Se tiver juízo, o presidente Jair Bolsonaro deve abandonar a arrogância e refletir sobre o resultado das eleições municipais. Tomo São Paulo como exemplo merecedor de análise isenta de preconceitos.
Bruno Covas foi o candidato da aliança do PSDB com o PP, MDB, Podemos, PSC, PL, Cidadania, DEM, PTC, PV, PROS. Recebeu apoio do governador João Dória, do ex-presidente Fernando Henrique Cardoso, de Geraldo Alkmin, José Serra, Michel Temer e de outros políticos escolados. Recebeu 1.747.938, ou 32,85% dos votos.
A primeira rodada eliminou Márcio França, Celso Russomano, Andrea Matarazzo, Arthur do Val, Jilmar Tatto, Joyce Hasselmann, Marina Helou, Orlando Silva, Levy Fidelis, Vera Lúcia e Antônio Carlos. Os votos em branco foram da ordem de 5,87%; nulos 10,11%; de 29,29% as abstenções. A soma das três parcelas revela que 45,27% deixaram de participar de forma efetiva do pleito.
A surpresa ficou a cargo do improvável Guilherme Boulos, candidato do diminuto PSOL, que arrancou do nada 1.077.168 votos, ou 20,24% do eleitorado.
Bruno Covas é herdeiro político de Mário Covas. Elegeu-se deputado estadual em 2006 e 2010, deputado federal em 2014 e vice-prefeito em 2016. Assumiu a prefeitura paulistana quando João Dória se afastou para disputar o governo do Estado. Guilherme Boulos tem carreira modesta. Lidera o Movimento dos Trabalhadores Sem Teto (MST) e disputou a presidência da República em 2018, quando foi derrotado no primeiro turno. Naquela oportunidade recebeu, em todo o País, 617mil votos ou 0,58% dos sufrágios válidos.
Como alguém com currículo inexpressivo e candidato por partido nanico, consegue alcançar o segundo lugar na disputa pelo comando do maior município do Brasil?
A resposta será encontrada em Brasília, no Palácio do Planalto. Em condições normais Guilherme Boulos ficaria abaixo de Márcio França, Celso Russomano, Arthur do Val, Jilmar Tatto, Joyce Hasselmannn. O descontentamento popular, a pandemia, a inflação dos preços da cesta básica, e a política de extrema direita adotada pelo Palácio do Planalto acabariam por empurrar considerável parte da opinião pública para a esquerda. Se somarmos a votação obtida pelo PSB, PT, PCdoB e PSTU, os partidos da ponta esquerda receberam 42,83% dos votos validos, ou 2.279.073. Joice Hasselmann, expoente da direita, em ascensão nas eleições para deputada federal em 2014, quando venceu com estonteante quantidade de votos, amargou o sétimo lugar com menos de 98 mil.
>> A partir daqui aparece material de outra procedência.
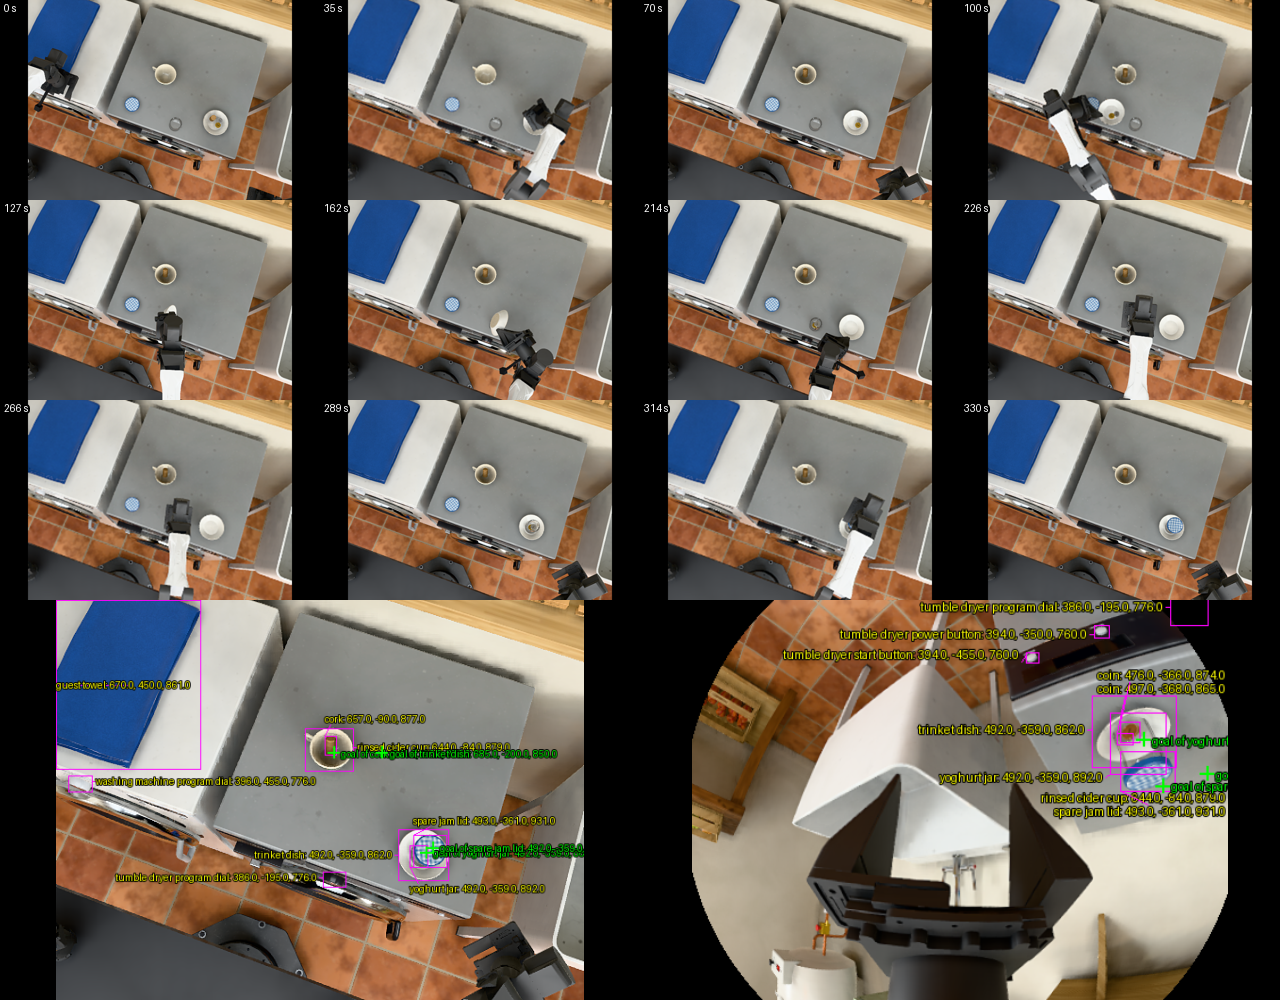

O presidente Jair Bolsonaro, após passar por meia dúzia de legendas, está sem partido. Leia-se a entrevista de Luciano Bivar, presidente do PSL ao Estado de S. Paulo na edição do dia 18 (pág. A14). Afinal, o que ocorre com o impulsivo deputado federal, eleito para a presidência da República da cama hospitalar onde se restabelecia da punhalada? Como entender o acelerado desgaste? A quem cabe a culpa? A Olavo de Carvalho? Aos filhos? Ao Queiroz? Aos trabalhadores? Aos empresários? A economia? Ao desemprego e à miséria? Ao Ministério? Ao descaso com a pandemia? Às queimadas na Amazônia e no Pantanal? À falta de dinheiro? À inflação de preços da carne, do arroz, do feijão, do óleo comestível? A atitudes pueris sobre a vacina?
O fato é que S. Exa. delapida capital político amealhado quando era tenente, capitão paraquedista e deputado federal. A imagem de durão já não convence. Se não tomar cuidado poderá ter o destino de Donald Trump. No regime democrático a opinião pública é livre e indomável.
Faltam menos de 24 meses para as eleições de 2022. O tempo, no exercício de mandato, corre rápido como o vento. Para reverter a curva da impopularidade o presidente tem urgente necessidade de se reciclar.
— Almir Pazzianotto Pinto é Advogado. Foi Ministro do Trabalho e presidente do Tribunal Superior do Trabalho.